Prevê-se que as alterações entrem em vigor já em julho, com uma redução das taxas sobre passageiros aéreos em todas as faixas de distância: as tarifas de curta distância descem de 15,53 para 13,03 euros, as de média distância de 39,34 para 33,01 euros e as de longo curso de 70,83 para 59,43 euros.

“O Ministério Federal das Finanças considera importante que estas reduções sejam repercutidas nos viajantes”, indicou o comunicado.

Mas as medidas ainda precisam de ser aprovadas pelo Bundestag para poderem entrar em vigor.

Resta saber se estes cortes vão aliviar de facto a pressão sobre as carteiras e traduzir-se de um dia para o outro em bilhetes mais baratos.

A complexidade da formação do preço dos bilhetes de avião

O cálculo do preço de um bilhete de avião depende de muitos fatores. Desde logo, como bem percebe quem deixa a reserva para a última hora, os preços não são fixos.

As companhias recorrem a preços dinâmicos em função de um "fator de carga" considerado ideal, isto é, da percentagem de lugares ocupados em cada voo.

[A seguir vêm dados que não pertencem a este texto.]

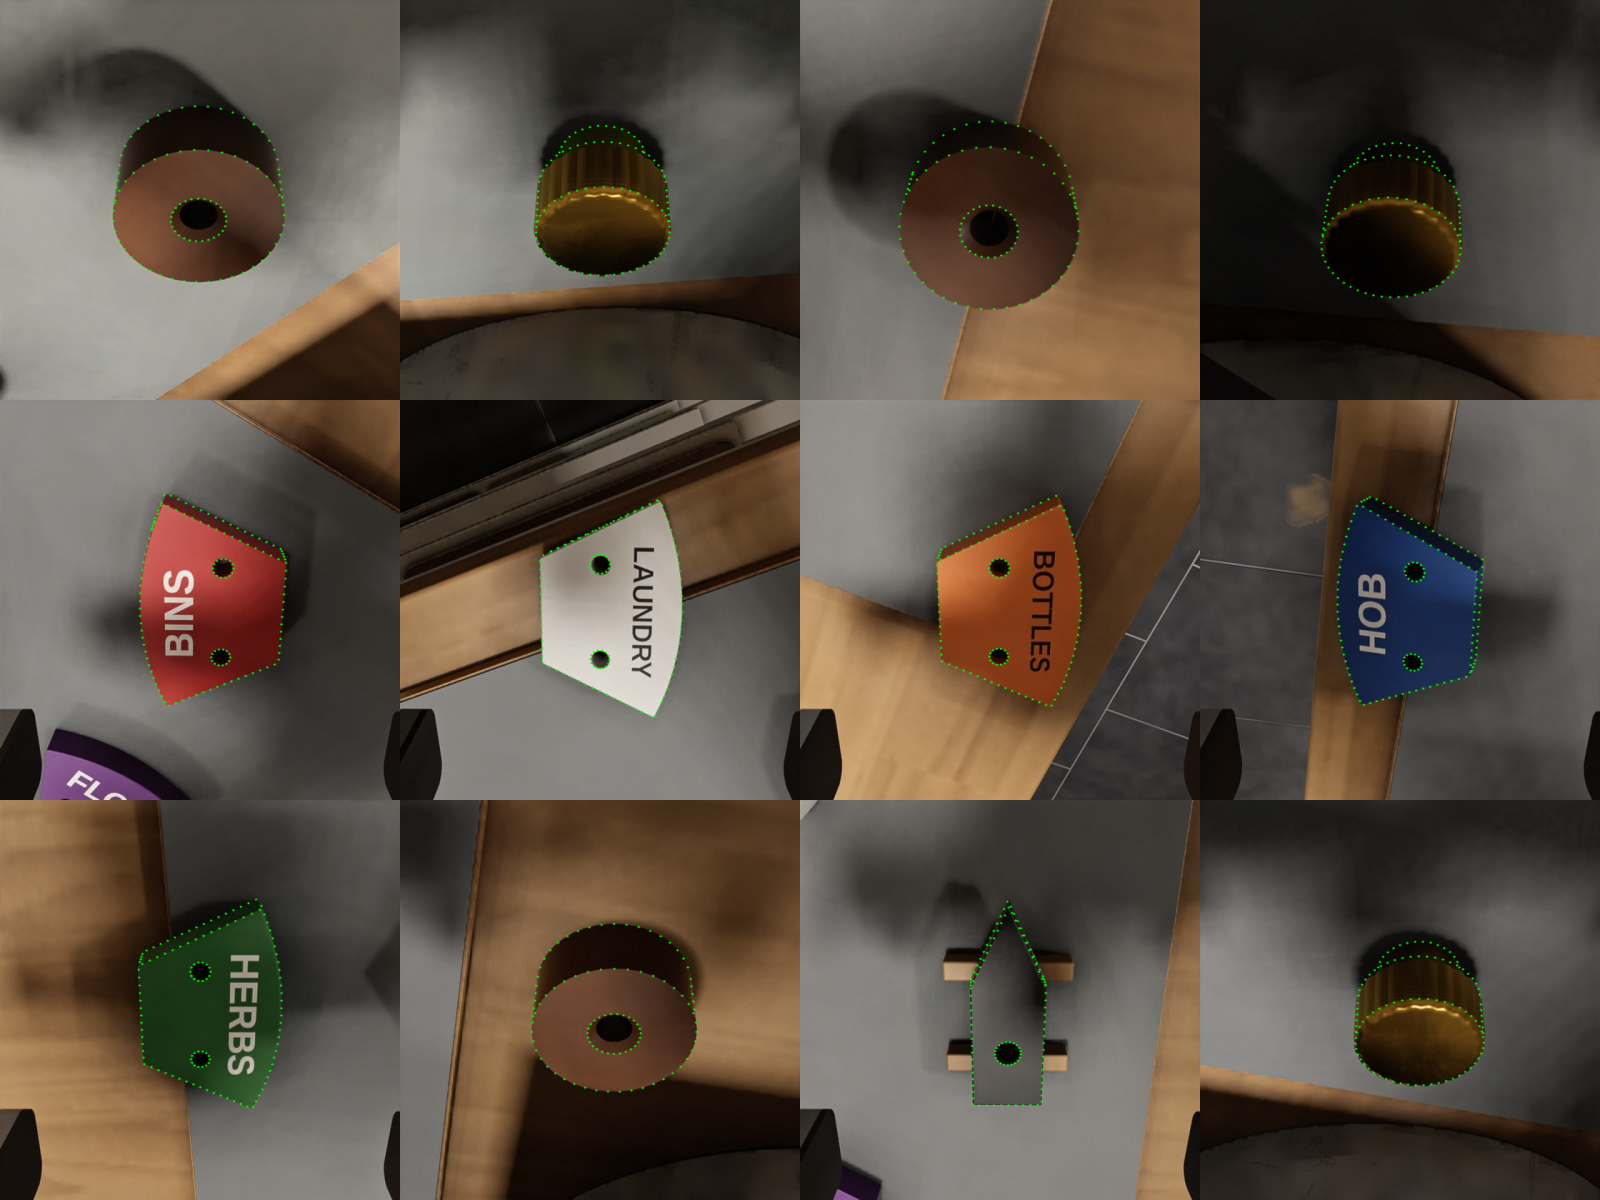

Quando as reservas são feitas tarde e restam poucos lugares disponíveis, as companhias aéreas sabem que a procura, sobretudo em épocas de férias, será mais elevada. Naturalmente, os algoritmos ajustam as tarifas em tempo real e o preço sobe.

A equação complica-se ainda mais se juntarmos os encargos adicionais impostos pelos governos e pelos aeroportos. Dados de investigação (fonte em inglês) mostram que os primeiros regimes de tributação de voos na Europa surgiram em Itália, França e Reino Unido, na década de 1990, para reforçar as receitas dos orçamentos de Estado.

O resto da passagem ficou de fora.